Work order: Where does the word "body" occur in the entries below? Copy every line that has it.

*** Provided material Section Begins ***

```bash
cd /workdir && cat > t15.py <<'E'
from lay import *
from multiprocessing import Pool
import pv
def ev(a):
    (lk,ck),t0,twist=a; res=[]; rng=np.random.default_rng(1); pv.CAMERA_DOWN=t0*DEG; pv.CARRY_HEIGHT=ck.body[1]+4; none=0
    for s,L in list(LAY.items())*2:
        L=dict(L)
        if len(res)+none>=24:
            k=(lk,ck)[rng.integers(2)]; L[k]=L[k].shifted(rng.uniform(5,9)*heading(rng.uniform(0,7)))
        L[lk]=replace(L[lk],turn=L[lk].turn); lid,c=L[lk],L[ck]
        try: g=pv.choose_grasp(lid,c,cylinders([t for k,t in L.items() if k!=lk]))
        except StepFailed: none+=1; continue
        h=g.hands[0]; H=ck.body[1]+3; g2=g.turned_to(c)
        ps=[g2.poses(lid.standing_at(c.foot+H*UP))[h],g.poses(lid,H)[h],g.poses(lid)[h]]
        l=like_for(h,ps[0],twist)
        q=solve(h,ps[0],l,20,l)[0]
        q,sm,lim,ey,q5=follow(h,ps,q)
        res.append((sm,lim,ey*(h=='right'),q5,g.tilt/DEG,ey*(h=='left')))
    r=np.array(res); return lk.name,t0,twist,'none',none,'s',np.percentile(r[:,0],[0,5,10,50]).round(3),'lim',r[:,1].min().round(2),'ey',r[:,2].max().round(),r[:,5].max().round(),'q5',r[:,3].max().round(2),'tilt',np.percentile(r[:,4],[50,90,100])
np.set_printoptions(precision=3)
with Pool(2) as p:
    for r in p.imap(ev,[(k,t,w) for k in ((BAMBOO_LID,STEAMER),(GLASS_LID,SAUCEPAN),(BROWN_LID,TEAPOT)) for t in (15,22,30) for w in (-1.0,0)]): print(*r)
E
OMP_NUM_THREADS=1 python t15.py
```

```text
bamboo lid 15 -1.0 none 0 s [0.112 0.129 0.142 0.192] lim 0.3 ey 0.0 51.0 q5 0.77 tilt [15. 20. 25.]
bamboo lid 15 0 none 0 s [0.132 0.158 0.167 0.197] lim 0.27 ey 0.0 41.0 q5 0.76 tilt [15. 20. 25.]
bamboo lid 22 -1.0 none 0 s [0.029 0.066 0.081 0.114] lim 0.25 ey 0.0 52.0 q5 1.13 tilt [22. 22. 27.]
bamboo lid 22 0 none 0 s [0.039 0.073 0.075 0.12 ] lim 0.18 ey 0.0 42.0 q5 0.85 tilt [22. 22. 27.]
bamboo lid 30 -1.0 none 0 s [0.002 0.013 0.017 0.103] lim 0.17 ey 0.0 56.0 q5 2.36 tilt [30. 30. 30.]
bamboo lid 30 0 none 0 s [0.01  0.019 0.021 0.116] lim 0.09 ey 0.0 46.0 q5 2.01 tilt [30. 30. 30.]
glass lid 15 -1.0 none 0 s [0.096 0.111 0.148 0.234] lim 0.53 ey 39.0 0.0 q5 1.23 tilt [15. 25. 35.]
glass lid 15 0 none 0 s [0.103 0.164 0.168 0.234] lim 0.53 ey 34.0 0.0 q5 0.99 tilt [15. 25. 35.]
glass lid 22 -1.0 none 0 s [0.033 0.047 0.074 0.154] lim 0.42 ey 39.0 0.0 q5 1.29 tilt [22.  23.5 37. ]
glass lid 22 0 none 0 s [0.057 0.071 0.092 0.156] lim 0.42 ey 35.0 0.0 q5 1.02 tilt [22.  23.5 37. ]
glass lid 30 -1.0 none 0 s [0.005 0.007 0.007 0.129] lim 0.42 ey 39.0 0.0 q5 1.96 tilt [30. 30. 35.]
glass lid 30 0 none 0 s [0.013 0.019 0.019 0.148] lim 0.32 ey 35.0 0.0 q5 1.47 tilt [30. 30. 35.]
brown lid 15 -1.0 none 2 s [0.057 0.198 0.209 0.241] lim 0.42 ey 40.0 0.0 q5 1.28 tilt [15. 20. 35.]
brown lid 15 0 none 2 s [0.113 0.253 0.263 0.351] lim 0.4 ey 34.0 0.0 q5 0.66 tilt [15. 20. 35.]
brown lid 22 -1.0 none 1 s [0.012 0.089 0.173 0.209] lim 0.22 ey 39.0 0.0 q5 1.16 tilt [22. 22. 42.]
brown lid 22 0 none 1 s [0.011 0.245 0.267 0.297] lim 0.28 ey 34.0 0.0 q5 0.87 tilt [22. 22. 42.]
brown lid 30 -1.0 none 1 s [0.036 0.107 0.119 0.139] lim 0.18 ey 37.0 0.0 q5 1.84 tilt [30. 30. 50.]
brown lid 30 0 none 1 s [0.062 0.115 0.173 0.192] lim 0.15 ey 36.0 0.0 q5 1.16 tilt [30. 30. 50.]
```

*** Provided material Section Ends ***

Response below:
    (lk,ck),t0,twist=a; res=[]; rng=np.random.default_rng(1); pv.CAMERA_DOWN=t0*DEG; pv.CARRY_HEIGHT=ck.body[1]+4; none=0
        h=g.hands[0]; H=ck.body[1]+3; g2=g.turned_to(c)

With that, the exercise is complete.